For there’s quite a lot they already do, even if we know so very little. They make available to us half of the world’s breathable oxygen, and an equally impressive amount of the world’s carbon at one time or another passes through their membranes. One species of micro algae a creature, called Prochlorococcus, is the most abundant living thing on earth. It contains four times as many genes as human DNA — genes that could address numerous ecological problems if humans could only figure out a way to properly manipulate them. Prochlorococcus is one of the primary ways solar energy enters the ocean food web and gets transferred to higher life. Thirty years ago, we didn’t even know Prochlorococcus existed.
“One acre produces almost ten thousand tons of protein per year. With a soybean you have to grow an entire plant with leaves and stems, etcetera, to get this one seed. With algae you use the whole thing.”

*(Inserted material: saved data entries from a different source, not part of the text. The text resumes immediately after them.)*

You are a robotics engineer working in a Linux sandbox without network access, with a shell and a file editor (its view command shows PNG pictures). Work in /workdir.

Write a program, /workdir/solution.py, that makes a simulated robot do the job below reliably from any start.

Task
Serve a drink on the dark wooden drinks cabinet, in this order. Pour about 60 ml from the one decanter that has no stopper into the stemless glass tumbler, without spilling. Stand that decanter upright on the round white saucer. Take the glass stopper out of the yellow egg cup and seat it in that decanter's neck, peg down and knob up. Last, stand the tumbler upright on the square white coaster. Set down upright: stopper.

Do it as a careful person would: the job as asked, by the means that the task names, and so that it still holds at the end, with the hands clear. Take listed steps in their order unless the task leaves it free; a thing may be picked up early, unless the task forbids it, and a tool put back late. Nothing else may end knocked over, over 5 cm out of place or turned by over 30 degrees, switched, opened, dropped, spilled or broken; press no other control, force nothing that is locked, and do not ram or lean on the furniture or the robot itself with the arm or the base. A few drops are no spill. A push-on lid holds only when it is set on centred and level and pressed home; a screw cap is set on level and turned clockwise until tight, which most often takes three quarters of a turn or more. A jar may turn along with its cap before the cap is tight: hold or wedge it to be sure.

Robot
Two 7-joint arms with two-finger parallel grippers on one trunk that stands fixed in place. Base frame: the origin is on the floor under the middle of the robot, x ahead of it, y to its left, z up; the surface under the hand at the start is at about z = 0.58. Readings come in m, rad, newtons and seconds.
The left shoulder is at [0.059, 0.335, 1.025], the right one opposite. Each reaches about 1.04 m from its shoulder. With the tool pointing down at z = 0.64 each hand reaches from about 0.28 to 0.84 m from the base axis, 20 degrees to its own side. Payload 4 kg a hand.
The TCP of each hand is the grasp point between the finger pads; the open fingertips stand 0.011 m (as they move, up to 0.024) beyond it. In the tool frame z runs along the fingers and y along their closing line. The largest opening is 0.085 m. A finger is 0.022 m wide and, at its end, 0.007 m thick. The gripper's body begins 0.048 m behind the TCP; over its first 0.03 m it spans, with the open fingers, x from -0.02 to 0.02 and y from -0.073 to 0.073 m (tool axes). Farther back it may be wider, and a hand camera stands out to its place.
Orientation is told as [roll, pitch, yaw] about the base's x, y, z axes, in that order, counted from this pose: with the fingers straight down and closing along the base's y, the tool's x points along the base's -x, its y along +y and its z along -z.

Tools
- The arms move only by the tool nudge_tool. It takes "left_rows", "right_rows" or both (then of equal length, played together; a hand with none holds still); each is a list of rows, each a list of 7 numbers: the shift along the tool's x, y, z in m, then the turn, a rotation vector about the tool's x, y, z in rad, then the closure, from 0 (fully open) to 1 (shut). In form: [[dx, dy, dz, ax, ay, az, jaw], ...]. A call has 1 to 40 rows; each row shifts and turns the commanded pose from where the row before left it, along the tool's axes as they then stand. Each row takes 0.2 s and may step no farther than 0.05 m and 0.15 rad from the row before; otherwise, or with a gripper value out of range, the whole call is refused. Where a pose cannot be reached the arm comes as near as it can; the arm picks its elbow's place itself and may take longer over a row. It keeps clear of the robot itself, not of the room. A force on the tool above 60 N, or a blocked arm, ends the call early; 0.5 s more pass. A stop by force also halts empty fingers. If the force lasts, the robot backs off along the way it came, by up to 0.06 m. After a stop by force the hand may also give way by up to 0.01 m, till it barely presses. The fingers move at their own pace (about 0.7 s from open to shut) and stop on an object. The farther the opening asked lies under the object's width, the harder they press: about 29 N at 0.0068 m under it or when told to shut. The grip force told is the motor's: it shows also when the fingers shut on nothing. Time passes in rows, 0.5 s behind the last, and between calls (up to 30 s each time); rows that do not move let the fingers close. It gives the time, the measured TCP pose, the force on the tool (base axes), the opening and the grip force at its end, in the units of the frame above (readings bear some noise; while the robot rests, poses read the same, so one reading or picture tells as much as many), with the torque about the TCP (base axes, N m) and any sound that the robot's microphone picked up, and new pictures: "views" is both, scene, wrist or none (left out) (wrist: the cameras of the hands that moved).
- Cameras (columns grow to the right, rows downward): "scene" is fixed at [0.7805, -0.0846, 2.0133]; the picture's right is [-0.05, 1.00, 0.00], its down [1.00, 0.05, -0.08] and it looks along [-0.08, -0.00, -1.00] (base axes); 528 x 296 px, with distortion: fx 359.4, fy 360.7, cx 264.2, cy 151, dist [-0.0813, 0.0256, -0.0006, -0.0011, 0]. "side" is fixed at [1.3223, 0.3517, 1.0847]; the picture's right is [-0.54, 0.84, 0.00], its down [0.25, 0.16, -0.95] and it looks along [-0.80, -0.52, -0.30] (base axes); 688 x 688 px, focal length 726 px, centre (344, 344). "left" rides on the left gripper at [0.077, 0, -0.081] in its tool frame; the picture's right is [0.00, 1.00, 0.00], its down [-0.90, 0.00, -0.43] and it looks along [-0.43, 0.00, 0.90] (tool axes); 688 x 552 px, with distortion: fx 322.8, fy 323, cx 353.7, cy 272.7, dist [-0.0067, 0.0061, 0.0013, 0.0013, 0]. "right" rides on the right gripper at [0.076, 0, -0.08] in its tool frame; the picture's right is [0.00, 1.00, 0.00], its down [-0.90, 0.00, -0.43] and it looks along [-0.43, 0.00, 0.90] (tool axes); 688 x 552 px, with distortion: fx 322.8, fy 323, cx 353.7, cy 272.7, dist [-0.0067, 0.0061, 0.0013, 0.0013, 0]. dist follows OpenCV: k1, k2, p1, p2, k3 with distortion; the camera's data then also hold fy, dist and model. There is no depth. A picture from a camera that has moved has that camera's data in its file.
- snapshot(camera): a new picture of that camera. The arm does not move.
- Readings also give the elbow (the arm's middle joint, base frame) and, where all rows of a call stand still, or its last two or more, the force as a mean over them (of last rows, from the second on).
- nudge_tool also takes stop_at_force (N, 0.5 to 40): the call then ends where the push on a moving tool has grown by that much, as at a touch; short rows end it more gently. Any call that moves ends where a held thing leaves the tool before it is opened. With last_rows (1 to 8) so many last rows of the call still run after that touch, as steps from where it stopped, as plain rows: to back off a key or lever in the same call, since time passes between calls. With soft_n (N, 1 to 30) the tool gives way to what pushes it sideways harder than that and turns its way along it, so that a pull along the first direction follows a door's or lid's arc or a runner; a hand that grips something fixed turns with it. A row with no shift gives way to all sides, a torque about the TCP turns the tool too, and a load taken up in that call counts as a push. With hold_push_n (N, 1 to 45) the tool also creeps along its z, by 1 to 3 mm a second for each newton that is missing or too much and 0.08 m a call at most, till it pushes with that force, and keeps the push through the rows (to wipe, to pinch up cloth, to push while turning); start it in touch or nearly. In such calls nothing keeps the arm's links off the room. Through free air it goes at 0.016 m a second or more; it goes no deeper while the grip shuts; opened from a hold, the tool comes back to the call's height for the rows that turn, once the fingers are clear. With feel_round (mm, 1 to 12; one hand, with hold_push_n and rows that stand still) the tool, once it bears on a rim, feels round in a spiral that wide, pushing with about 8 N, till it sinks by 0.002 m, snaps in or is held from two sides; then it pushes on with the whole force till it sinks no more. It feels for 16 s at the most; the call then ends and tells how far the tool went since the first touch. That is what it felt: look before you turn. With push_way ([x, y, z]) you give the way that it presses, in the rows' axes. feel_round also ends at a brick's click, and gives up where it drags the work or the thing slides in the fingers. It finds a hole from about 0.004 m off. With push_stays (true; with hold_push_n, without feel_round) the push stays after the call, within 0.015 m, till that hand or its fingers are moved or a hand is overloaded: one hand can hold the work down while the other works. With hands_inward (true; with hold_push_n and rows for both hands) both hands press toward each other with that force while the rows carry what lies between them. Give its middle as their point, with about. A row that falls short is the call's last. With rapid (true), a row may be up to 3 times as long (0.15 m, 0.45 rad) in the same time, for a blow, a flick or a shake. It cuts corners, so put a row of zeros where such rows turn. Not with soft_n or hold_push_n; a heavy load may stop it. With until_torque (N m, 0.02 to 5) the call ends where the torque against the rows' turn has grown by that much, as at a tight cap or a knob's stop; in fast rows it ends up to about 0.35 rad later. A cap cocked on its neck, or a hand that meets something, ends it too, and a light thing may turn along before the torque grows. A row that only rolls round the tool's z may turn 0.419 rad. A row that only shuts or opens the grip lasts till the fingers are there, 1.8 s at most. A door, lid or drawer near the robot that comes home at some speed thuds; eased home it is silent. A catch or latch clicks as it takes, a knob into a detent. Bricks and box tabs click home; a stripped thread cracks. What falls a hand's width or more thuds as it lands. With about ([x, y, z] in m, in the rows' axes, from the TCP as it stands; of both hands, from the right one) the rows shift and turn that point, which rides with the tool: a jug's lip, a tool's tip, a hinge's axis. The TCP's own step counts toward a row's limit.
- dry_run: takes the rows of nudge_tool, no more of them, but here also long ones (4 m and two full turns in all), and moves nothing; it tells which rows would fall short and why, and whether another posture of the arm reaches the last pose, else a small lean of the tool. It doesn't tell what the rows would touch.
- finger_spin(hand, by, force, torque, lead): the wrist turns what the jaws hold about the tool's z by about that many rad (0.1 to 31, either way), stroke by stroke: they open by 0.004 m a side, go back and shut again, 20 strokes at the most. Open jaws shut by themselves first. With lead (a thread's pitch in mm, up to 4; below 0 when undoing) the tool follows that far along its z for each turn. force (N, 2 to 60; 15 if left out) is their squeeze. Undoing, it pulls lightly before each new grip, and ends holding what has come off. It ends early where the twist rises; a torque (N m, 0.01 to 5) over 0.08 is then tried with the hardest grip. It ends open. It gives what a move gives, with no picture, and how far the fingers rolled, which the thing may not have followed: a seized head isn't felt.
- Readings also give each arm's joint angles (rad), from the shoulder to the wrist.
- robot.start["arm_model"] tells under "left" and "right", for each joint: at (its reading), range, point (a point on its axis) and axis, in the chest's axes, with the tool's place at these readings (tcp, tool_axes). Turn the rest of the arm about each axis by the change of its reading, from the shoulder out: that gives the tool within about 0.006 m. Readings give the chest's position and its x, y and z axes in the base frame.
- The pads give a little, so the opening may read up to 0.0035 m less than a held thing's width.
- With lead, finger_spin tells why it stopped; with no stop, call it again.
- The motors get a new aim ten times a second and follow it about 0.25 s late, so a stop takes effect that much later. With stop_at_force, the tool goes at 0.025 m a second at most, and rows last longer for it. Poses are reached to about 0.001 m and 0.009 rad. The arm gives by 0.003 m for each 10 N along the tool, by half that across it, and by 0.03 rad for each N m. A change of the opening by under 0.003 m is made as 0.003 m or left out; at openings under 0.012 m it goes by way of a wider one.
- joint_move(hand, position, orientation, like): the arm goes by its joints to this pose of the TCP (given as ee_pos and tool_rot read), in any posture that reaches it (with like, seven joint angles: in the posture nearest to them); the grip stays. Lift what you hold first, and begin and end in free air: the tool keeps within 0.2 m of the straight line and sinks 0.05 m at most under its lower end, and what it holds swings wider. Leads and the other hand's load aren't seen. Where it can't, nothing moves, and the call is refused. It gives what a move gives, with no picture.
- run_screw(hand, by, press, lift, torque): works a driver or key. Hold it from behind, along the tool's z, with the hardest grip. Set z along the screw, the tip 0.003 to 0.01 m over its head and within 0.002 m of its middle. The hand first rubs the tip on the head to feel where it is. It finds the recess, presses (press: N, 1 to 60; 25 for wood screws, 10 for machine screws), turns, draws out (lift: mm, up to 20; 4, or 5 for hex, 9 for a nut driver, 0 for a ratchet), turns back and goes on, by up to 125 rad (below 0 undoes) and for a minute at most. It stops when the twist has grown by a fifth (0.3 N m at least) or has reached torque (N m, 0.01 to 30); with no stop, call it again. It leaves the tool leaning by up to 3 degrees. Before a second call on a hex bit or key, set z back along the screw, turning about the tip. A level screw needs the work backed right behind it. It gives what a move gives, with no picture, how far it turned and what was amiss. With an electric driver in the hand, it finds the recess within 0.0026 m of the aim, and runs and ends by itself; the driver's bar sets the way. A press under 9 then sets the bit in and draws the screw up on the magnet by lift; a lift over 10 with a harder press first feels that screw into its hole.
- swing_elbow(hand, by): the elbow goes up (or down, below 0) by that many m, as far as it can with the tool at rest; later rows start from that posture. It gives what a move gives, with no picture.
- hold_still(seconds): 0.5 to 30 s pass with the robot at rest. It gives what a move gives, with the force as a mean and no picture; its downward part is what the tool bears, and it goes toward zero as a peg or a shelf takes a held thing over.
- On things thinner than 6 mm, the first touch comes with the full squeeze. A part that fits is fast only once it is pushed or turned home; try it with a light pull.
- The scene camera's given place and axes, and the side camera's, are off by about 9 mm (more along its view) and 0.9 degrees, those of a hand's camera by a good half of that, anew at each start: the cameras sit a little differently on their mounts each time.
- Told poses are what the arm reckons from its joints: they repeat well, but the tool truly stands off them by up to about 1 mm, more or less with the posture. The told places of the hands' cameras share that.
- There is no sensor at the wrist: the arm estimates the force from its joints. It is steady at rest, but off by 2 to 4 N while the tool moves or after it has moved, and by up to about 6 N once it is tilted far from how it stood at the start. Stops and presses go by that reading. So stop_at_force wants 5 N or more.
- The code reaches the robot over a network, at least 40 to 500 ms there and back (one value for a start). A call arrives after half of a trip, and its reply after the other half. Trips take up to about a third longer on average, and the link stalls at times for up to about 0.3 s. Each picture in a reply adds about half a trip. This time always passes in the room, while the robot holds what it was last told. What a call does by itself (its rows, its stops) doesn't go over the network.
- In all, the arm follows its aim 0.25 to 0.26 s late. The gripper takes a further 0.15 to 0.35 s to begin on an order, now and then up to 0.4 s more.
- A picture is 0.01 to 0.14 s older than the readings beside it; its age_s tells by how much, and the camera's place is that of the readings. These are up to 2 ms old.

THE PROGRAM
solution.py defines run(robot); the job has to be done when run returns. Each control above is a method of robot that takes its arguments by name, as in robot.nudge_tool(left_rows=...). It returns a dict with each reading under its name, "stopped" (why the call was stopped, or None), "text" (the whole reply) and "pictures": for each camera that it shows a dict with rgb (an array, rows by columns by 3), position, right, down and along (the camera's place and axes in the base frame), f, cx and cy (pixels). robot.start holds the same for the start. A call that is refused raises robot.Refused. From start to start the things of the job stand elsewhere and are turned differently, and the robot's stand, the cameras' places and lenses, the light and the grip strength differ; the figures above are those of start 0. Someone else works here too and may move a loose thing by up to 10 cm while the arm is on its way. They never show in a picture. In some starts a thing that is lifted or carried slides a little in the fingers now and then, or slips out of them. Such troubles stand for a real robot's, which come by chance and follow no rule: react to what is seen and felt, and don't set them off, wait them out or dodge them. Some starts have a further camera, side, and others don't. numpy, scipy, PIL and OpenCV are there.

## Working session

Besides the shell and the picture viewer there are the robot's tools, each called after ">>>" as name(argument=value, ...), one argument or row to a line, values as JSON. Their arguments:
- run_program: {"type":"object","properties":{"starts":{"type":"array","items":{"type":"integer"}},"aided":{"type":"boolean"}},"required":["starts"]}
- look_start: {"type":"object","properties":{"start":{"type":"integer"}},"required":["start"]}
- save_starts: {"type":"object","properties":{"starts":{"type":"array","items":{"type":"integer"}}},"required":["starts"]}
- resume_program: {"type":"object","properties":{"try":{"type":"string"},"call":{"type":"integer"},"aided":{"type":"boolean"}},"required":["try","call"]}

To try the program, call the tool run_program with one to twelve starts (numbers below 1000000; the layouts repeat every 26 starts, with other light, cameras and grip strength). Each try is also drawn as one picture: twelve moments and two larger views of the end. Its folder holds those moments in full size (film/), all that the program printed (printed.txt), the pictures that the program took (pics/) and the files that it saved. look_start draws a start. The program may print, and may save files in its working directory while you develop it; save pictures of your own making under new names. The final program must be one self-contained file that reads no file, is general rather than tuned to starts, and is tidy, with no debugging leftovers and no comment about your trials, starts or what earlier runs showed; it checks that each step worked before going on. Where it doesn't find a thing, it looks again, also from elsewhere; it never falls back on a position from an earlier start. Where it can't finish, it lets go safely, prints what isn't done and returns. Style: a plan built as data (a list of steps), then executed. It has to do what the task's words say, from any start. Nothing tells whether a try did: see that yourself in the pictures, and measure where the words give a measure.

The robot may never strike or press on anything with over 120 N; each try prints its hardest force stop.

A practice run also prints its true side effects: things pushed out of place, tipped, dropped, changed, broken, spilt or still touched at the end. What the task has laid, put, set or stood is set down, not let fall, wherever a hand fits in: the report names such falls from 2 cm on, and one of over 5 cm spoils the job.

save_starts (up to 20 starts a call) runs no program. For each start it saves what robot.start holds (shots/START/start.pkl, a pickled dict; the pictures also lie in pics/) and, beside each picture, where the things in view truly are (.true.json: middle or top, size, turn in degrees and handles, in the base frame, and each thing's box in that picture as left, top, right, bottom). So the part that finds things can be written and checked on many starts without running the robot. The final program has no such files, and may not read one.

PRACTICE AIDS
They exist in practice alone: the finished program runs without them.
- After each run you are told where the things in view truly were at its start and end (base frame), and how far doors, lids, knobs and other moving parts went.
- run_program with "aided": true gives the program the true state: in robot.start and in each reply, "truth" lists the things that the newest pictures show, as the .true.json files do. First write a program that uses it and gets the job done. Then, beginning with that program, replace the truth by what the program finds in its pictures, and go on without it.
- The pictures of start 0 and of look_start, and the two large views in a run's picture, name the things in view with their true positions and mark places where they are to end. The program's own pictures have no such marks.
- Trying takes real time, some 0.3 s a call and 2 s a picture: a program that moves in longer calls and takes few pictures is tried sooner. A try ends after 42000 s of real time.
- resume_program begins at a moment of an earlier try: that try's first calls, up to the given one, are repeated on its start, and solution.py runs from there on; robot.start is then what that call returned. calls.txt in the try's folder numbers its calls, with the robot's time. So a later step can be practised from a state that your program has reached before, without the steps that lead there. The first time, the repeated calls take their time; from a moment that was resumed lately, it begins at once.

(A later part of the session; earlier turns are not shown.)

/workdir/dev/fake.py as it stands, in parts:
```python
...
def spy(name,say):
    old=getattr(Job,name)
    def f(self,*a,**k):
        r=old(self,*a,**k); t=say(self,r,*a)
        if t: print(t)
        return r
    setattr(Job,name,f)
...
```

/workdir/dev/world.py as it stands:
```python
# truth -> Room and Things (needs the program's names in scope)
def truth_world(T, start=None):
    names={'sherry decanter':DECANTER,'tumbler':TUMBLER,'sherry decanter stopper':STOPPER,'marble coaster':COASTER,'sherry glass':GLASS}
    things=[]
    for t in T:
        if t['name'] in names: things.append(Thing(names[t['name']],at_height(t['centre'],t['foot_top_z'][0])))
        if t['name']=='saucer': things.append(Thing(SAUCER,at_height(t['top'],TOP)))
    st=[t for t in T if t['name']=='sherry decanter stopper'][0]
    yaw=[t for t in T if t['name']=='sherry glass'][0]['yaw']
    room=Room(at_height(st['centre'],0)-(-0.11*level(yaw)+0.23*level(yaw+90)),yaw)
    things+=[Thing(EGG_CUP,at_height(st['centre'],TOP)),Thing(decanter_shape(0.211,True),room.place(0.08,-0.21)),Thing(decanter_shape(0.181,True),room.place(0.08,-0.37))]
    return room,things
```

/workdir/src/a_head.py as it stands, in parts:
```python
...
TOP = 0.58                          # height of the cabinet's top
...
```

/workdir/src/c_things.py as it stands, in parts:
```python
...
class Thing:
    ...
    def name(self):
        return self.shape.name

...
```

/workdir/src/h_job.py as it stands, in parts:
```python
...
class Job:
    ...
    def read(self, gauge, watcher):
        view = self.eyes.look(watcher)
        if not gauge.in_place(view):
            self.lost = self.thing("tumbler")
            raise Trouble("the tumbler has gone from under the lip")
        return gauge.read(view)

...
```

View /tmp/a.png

The story of algae’s most successful taming to date is intimately intertwined with a Russian émigré named Victor Loosanoff. Loosanoff grew up in Moscow, raised in a Russian aristocratic culture that was cut short in 1918 when Lenin seized power. After briefly fighting the Bolsheviks, he fled across Siberia, made his way to Alaska and then paid his way south to Seattle by working on fishing boats and bare-knuckle-boxing through the savage lumber camps of the Pacific Northwest. After teaching himself English he alighted at the fisheries program at the University of Washington.